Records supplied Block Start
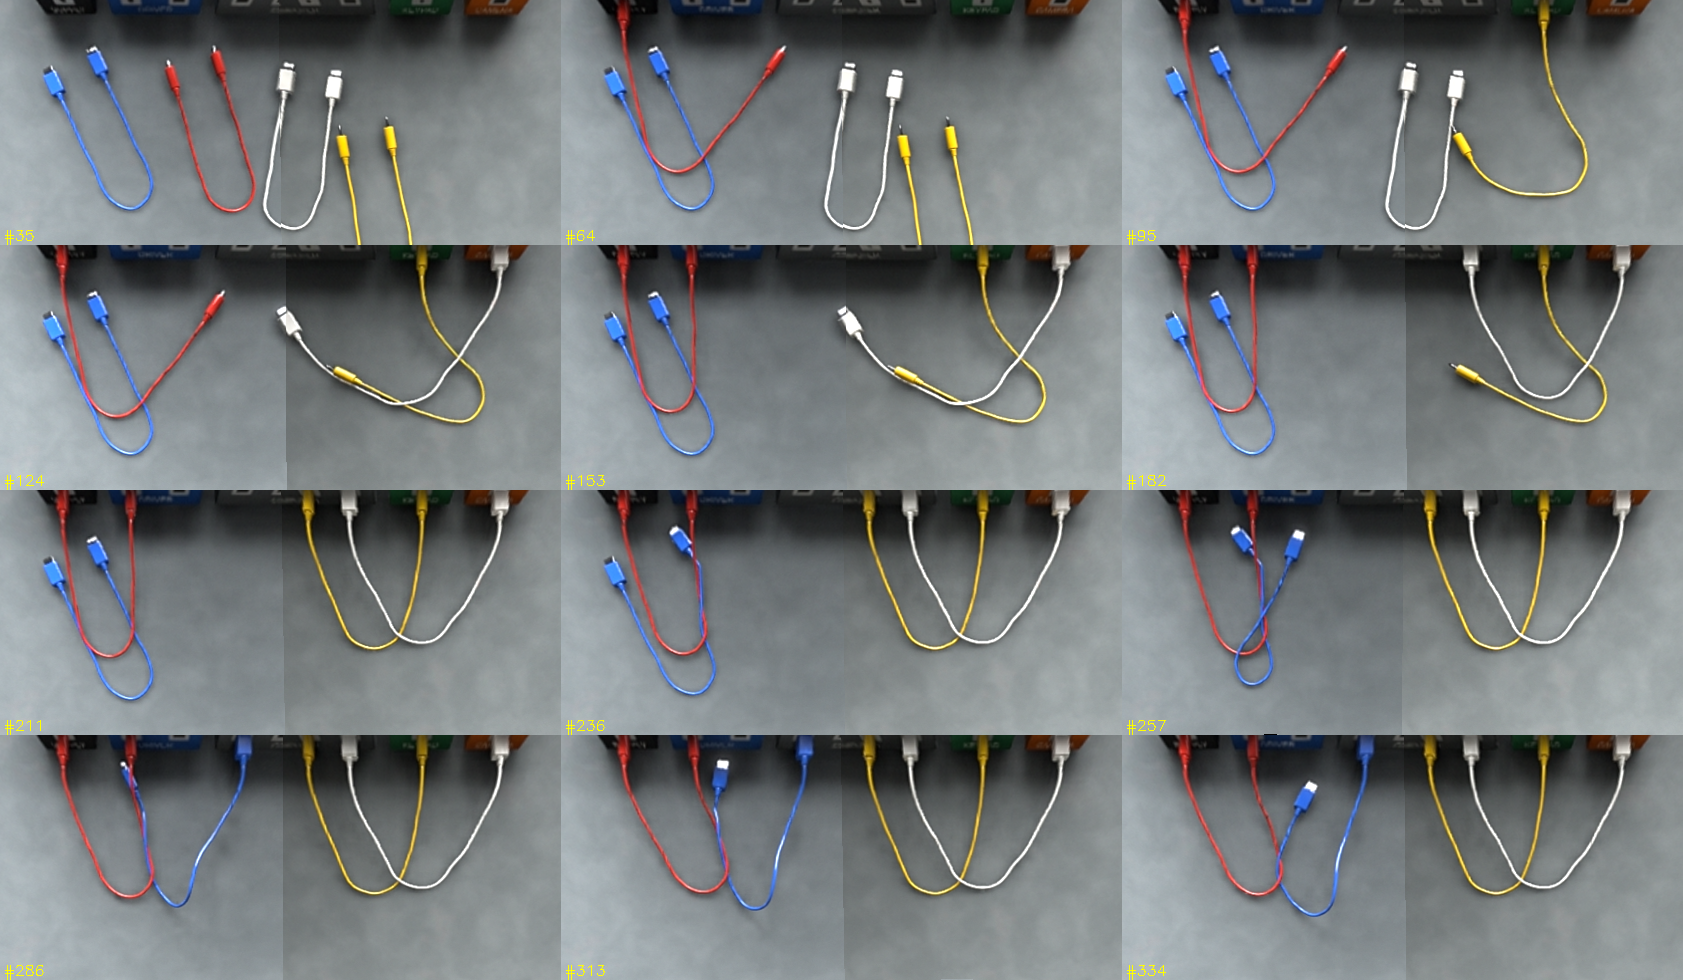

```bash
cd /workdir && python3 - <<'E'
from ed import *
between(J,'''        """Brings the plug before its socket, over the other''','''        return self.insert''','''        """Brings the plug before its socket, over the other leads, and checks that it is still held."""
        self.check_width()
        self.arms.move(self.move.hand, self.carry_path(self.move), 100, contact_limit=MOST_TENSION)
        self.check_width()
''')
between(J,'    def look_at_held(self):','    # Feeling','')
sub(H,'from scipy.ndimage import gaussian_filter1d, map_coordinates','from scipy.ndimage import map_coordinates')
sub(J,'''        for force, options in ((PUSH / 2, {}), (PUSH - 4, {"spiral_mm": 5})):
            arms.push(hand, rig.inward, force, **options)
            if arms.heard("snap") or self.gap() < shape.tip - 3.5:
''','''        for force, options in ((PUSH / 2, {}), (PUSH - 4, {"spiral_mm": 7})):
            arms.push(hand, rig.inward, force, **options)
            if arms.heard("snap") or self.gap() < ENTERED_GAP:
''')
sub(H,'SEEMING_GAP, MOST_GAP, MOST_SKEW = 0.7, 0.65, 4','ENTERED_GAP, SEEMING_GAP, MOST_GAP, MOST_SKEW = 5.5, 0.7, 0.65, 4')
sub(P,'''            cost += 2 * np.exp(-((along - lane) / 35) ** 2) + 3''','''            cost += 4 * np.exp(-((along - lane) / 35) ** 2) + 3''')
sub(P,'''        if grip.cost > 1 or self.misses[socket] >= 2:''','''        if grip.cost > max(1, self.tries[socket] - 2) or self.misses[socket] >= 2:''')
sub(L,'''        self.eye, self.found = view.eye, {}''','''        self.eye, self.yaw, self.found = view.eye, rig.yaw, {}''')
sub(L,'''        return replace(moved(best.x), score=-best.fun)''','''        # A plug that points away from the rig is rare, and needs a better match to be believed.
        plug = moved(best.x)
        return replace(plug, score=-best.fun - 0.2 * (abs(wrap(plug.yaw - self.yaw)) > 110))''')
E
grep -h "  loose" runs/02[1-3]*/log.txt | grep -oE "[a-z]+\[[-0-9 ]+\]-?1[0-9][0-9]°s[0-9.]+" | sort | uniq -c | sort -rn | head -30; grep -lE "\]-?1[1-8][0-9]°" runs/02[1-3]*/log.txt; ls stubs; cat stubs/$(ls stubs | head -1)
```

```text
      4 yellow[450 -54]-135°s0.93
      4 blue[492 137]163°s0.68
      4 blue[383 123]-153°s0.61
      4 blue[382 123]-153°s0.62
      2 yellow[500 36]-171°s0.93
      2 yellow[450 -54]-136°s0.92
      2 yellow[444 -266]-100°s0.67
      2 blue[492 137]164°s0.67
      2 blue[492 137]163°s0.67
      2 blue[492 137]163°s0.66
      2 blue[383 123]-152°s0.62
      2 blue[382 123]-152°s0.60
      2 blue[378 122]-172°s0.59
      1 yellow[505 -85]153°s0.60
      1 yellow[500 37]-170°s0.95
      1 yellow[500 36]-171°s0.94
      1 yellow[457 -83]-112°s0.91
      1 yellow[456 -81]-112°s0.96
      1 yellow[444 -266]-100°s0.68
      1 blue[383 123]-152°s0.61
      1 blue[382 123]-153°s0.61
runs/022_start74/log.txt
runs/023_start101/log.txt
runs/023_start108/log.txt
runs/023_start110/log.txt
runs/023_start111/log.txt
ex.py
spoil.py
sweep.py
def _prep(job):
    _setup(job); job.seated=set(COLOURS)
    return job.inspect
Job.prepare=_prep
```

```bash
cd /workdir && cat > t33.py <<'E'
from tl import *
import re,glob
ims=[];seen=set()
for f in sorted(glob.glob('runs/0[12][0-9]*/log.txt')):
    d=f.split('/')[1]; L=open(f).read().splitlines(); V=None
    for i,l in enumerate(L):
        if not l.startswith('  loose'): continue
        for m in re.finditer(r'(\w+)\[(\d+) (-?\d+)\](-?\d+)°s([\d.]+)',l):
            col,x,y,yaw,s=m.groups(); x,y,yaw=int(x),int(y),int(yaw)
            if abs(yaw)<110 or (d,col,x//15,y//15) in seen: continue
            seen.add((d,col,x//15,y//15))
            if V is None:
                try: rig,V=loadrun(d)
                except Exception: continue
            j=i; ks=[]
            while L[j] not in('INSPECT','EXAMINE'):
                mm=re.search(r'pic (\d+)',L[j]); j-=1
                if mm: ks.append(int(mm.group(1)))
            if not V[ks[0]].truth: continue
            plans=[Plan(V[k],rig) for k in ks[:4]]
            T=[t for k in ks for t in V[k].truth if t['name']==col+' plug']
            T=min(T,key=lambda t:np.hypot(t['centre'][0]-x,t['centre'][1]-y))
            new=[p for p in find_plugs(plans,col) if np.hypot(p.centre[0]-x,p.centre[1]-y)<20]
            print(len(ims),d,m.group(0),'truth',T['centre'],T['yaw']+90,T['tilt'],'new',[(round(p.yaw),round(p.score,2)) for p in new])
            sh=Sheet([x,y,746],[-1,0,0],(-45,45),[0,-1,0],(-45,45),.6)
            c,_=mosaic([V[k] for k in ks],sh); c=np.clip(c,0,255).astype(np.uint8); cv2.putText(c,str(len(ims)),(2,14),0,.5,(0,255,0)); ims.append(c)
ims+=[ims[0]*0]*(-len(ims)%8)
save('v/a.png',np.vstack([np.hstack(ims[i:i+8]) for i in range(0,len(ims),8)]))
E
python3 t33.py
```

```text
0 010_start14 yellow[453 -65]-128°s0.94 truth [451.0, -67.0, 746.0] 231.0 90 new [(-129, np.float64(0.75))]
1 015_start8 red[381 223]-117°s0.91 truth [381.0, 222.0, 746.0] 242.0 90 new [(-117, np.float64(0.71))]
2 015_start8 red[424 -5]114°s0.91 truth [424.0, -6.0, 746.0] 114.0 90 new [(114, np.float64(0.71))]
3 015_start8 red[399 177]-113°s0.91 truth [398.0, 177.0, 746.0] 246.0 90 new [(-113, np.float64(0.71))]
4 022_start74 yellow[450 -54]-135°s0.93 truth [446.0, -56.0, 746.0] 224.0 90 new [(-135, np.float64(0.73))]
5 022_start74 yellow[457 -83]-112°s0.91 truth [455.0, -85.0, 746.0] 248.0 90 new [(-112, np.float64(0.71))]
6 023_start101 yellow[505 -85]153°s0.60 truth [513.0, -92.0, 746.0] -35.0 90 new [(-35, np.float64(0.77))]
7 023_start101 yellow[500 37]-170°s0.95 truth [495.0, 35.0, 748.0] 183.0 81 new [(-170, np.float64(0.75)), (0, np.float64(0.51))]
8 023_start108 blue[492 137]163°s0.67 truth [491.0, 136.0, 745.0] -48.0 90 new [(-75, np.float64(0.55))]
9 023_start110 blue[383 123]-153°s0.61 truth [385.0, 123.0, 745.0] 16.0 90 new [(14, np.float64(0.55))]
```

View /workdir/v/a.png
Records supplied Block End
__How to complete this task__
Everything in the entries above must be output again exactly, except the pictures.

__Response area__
```bash
cd /workdir && python3 - <<'E'
from ed import *
between(J,'''        """Brings the plug before its socket, over the other''','''        return self.insert''','''        """Brings the plug before its socket, over the other leads, and checks that it is still held."""
        self.check_width()
        self.arms.move(self.move.hand, self.carry_path(self.move), 100, contact_limit=MOST_TENSION)
        self.check_width()
''')
between(J,'    def look_at_held(self):','    # Feeling','')
sub(H,'from scipy.ndimage import gaussian_filter1d, map_coordinates','from scipy.ndimage import map_coordinates')
sub(J,'''        for force, options in ((PUSH / 2, {}), (PUSH - 4, {"spiral_mm": 5})):
            arms.push(hand, rig.inward, force, **options)
            if arms.heard("snap") or self.gap() < shape.tip - 3.5:
''','''        for force, options in ((PUSH / 2, {}), (PUSH - 4, {"spiral_mm": 7})):
            arms.push(hand, rig.inward, force, **options)
            if arms.heard("snap") or self.gap() < ENTERED_GAP:
''')
sub(H,'SEEMING_GAP, MOST_GAP, MOST_SKEW = 0.7, 0.65, 4','ENTERED_GAP, SEEMING_GAP, MOST_GAP, MOST_SKEW = 5.5, 0.7, 0.65, 4')
sub(P,'''            cost += 2 * np.exp(-((along - lane) / 35) ** 2) + 3''','''            cost += 4 * np.exp(-((along - lane) / 35) ** 2) + 3''')
sub(P,'''        if grip.cost > 1 or self.misses[socket] >= 2:''','''        if grip.cost > max(1, self.tries[socket] - 2) or self.misses[socket] >= 2:''')
sub(L,'''        self.eye, self.found = view.eye, {}''','''        self.eye, self.yaw, self.found = view.eye, rig.yaw, {}''')
sub(L,'''        return replace(moved(best.x), score=-best.fun)''','''        # A plug that points away from the rig is rare, and needs a better match to be believed.
        plug = moved(best.x)
        return replace(plug, score=-best.fun - 0.2 * (abs(wrap(plug.yaw - self.yaw)) > 110))''')
E
grep -h "  loose" runs/02[1-3]*/log.txt | grep -oE "[a-z]+\[[-0-9 ]+\]-?1[0-9][0-9]°s[0-9.]+" | sort | uniq -c | sort -rn | head -30; grep -lE "\]-?1[1-8][0-9]°" runs/02[1-3]*/log.txt; ls stubs; cat stubs/$(ls stubs | head -1)
```

```text
      4 yellow[450 -54]-135°s0.93
      4 blue[492 137]163°s0.68
      4 blue[383 123]-153°s0.61
      4 blue[382 123]-153°s0.62
      2 yellow[500 36]-171°s0.93
      2 yellow[450 -54]-136°s0.92
      2 yellow[444 -266]-100°s0.67
      2 blue[492 137]164°s0.67
      2 blue[492 137]163°s0.67
      2 blue[492 137]163°s0.66
      2 blue[383 123]-152°s0.62
      2 blue[382 123]-152°s0.60
      2 blue[378 122]-172°s0.59
      1 yellow[505 -85]153°s0.60
      1 yellow[500 37]-170°s0.95
      1 yellow[500 36]-171°s0.94
      1 yellow[457 -83]-112°s0.91
      1 yellow[456 -81]-112°s0.96
      1 yellow[444 -266]-100°s0.68
      1 blue[383 123]-152°s0.61
      1 blue[382 123]-153°s0.61
runs/022_start74/log.txt
runs/023_start101/log.txt
runs/023_start108/log.txt
runs/023_start110/log.txt
runs/023_start111/log.txt
ex.py
spoil.py
sweep.py
def _prep(job):
    _setup(job); job.seated=set(COLOURS)
    return job.inspect
Job.prepare=_prep
```

```bash
cd /workdir && cat > t33.py <<'E'
from tl import *
import re,glob
ims=[];seen=set()
for f in sorted(glob.glob('runs/0[12][0-9]*/log.txt')):
    d=f.split('/')[1]; L=open(f).read().splitlines(); V=None
    for i,l in enumerate(L):
        if not l.startswith('  loose'): continue
        for m in re.finditer(r'(\w+)\[(\d+) (-?\d+)\](-?\d+)°s([\d.]+)',l):
            col,x,y,yaw,s=m.groups(); x,y,yaw=int(x),int(y),int(yaw)
            if abs(yaw)<110 or (d,col,x//15,y//15) in seen: continue
            seen.add((d,col,x//15,y//15))
            if V is None:
                try: rig,V=loadrun(d)
                except Exception: continue
            j=i; ks=[]
            while L[j] not in('INSPECT','EXAMINE'):
                mm=re.search(r'pic (\d+)',L[j]); j-=1
                if mm: ks.append(int(mm.group(1)))
            if not V[ks[0]].truth: continue
            plans=[Plan(V[k],rig) for k in ks[:4]]
            T=[t for k in ks for t in V[k].truth if t['name']==col+' plug']
            T=min(T,key=lambda t:np.hypot(t['centre'][0]-x,t['centre'][1]-y))
            new=[p for p in find_plugs(plans,col) if np.hypot(p.centre[0]-x,p.centre[1]-y)<20]
            print(len(ims),d,m.group(0),'truth',T['centre'],T['yaw']+90,T['tilt'],'new',[(round(p.yaw),round(p.score,2)) for p in new])
            sh=Sheet([x,y,746],[-1,0,0],(-45,45),[0,-1,0],(-45,45),.6)
            c,_=mosaic([V[k] for k in ks],sh); c=np.clip(c,0,255).astype(np.uint8); cv2.putText(c,str(len(ims)),(2,14),0,.5,(0,255,0)); ims.append(c)
ims+=[ims[0]*0]*(-len(ims)%8)
save('v/a.png',np.vstack([np.hstack(ims[i:i+8]) for i in range(0,len(ims),8)]))
E
python3 t33.py
```

```text
0 010_start14 yellow[453 -65]-128°s0.94 truth [451.0, -67.0, 746.0] 231.0 90 new [(-129, np.float64(0.75))]
1 015_start8 red[381 223]-117°s0.91 truth [381.0, 222.0, 746.0] 242.0 90 new [(-117, np.float64(0.71))]
2 015_start8 red[424 -5]114°s0.91 truth [424.0, -6.0, 746.0] 114.0 90 new [(114, np.float64(0.71))]
3 015_start8 red[399 177]-113°s0.91 truth [398.0, 177.0, 746.0] 246.0 90 new [(-113, np.float64(0.71))]
4 022_start74 yellow[450 -54]-135°s0.93 truth [446.0, -56.0, 746.0] 224.0 90 new [(-135, np.float64(0.73))]
5 022_start74 yellow[457 -83]-112°s0.91 truth [455.0, -85.0, 746.0] 248.0 90 new [(-112, np.float64(0.71))]
6 023_start101 yellow[505 -85]153°s0.60 truth [513.0, -92.0, 746.0] -35.0 90 new [(-35, np.float64(0.77))]
7 023_start101 yellow[500 37]-170°s0.95 truth [495.0, 35.0, 748.0] 183.0 81 new [(-170, np.float64(0.75)), (0, np.float64(0.51))]
8 023_start108 blue[492 137]163°s0.67 truth [491.0, 136.0, 745.0] -48.0 90 new [(-75, np.float64(0.55))]
9 023_start110 blue[383 123]-153°s0.61 truth [385.0, 123.0, 745.0] 16.0 90 new [(14, np.float64(0.55))]
```

View /workdir/v/a.png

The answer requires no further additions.